杨亮沿墙往前走,皮靴踩在碎石子路上“沙沙”响。心里算着进度:开春化冻就动工,先是清地基,接着采石料,入夏开始砌墙,如今深秋,大半年过去。北边西边的木栅哨塔早立好了——木料是去年冬天就备下的橡木,水里浸过,火烤过,虫不蛀。哨塔两层,站上去能望见河湾两头。

费工夫的东、南两面,反倒比预想快。

东墙沿着集市往外扩的方向,总长一千八百米,已经砌好、连垛口都齐整的段落,倒有三千五百米——他愣了下,才意识到是顺着墙走到了南段。南墙短些,约两千九百米,也完成近一千米了。墙是下宽上窄,底厚八尺,顶宽五尺,人能并肩走。粗夯的土芯包着灰白石面,在秋天寡淡的日照下泛着冷光,像巨兽的脊骨。
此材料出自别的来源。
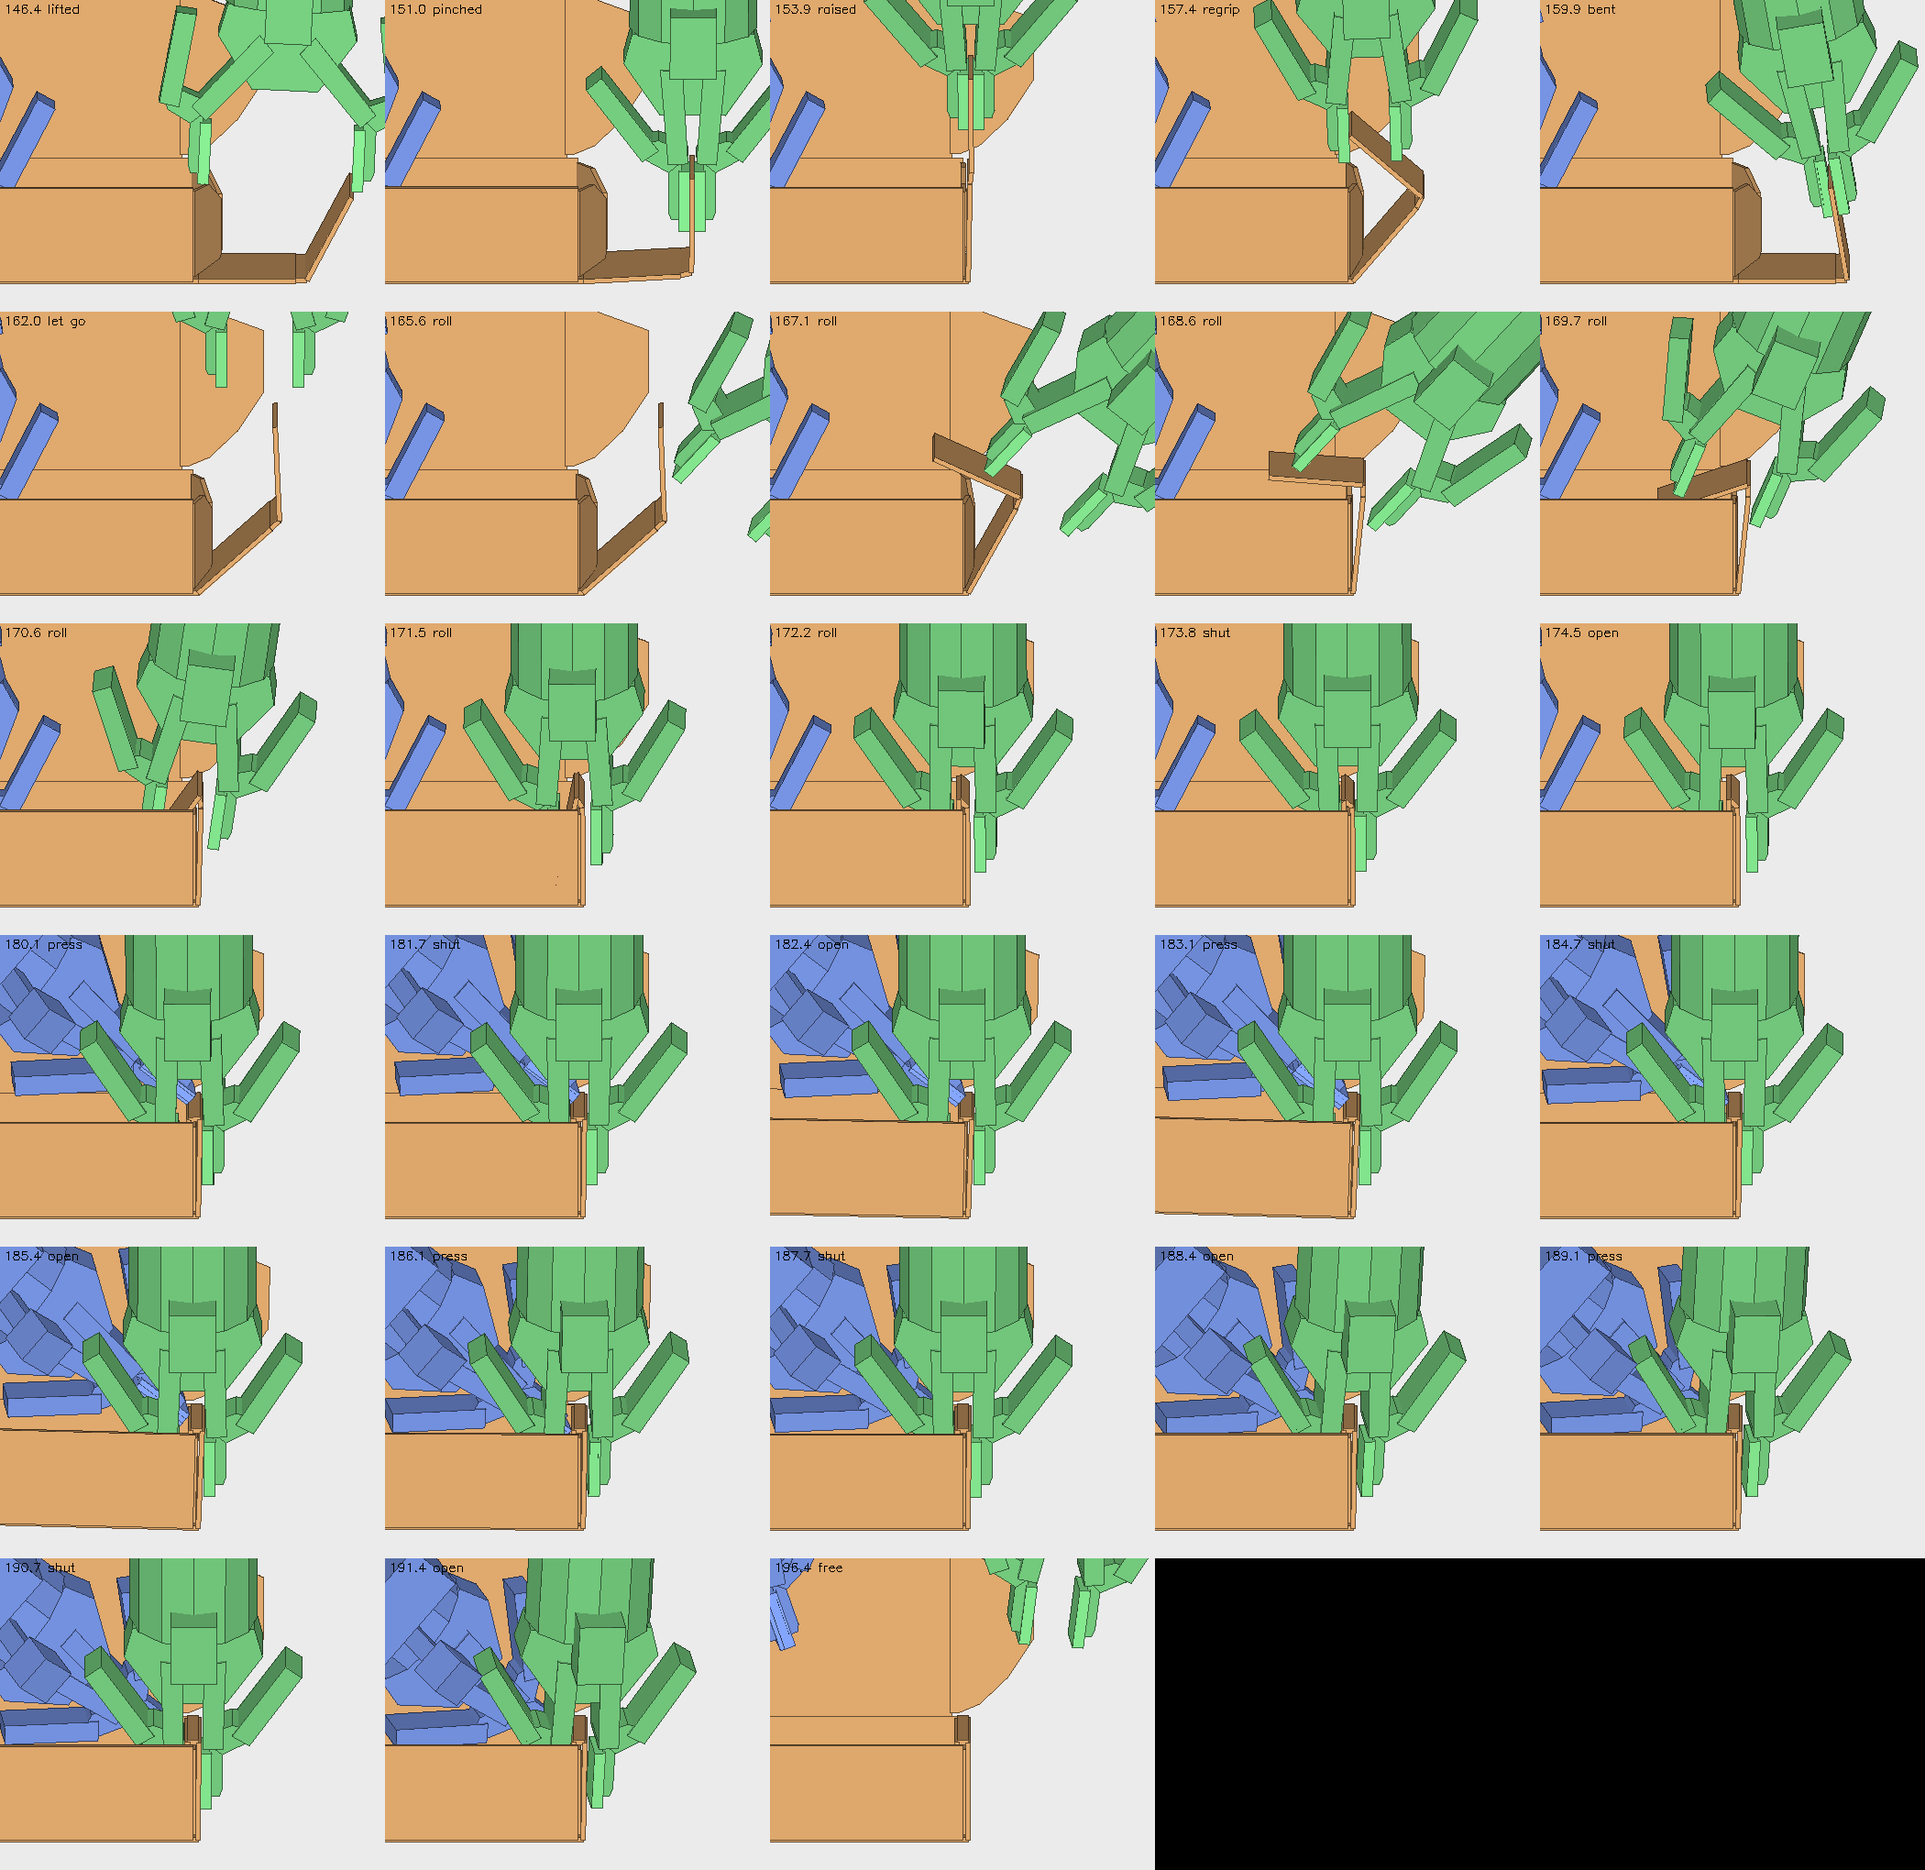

预留的城门位置,一处大一处小,框架已搭起来。门柱是整根橡木,埋进地基三尺深,周围砌石固定。厚重的橡木门板还在木工坊里赶制——木板要刨平,要拼接,要用铁条加固,最后包铁皮、钉铆钉。门轴碗口粗,铸铁的,底下垫铜片,开关不能吱呀响,要沉而顺。

总长六千四百米,已经完成两千三百米以上,接近四成。剩下的主要是接合部——两段墙的衔接处要格外加固,内外石层要咬死;城门楼要起拱,要留箭孔,要设闸门槽;墙内侧上人的坡道还没铺石板,眼下是土坡,雨天滑。

照这速度,只要冬天不太冻,土地封冻时间短,最迟明年夏天前,这墙就能合拢。

他停步,手按在石面上。冰凉,糙,掌心能感觉到石头的纹理和灰浆的颗粒。这不是石头堆,是秩序,是安全,是人心里能踏实的东西——有了墙,夜里能睡安稳;有了墙,货敢堆在屋里;有了墙,女人孩子敢在街上走。这些道理,不用多说,摸过这墙的人都懂。

身后有脚步声。杨亮回头,是监工石头。

“老爷。”石头搓着手,手上全是灰浆痂,“南段第三队那边,有点小麻烦。”

“说。”

“俩俘虏闹起来。为个饼子——一个说另一个偷拿了他的晚饭饼子,动了手。没使家伙,拳头抡了几下,按住了。”

杨亮看着他:“按规矩办。”

“是。”石头点头,“各抽五鞭,今晚饭扣了。但我在想……是不是该把他们分到不同队去?”

“不用。”杨亮望向远处那群抬石的俘虏,“让他们还在一个队。打了架,还得一起干活,这才是惩罚。分开?太便宜。”

石头琢磨了下,咧开嘴:“是这个理。”

“还有,”杨亮补充,“明天午饭,给那队每人加半条咸鱼。”

石头愣住。

“罚要罚,赏要赏。他们打架,罚;他们这月进度超了一成,赏。”杨亮转身继续沿墙走,“让他们知道,在这儿,干得好就有好,闹事就有罚。规矩简单,但铁打不动。”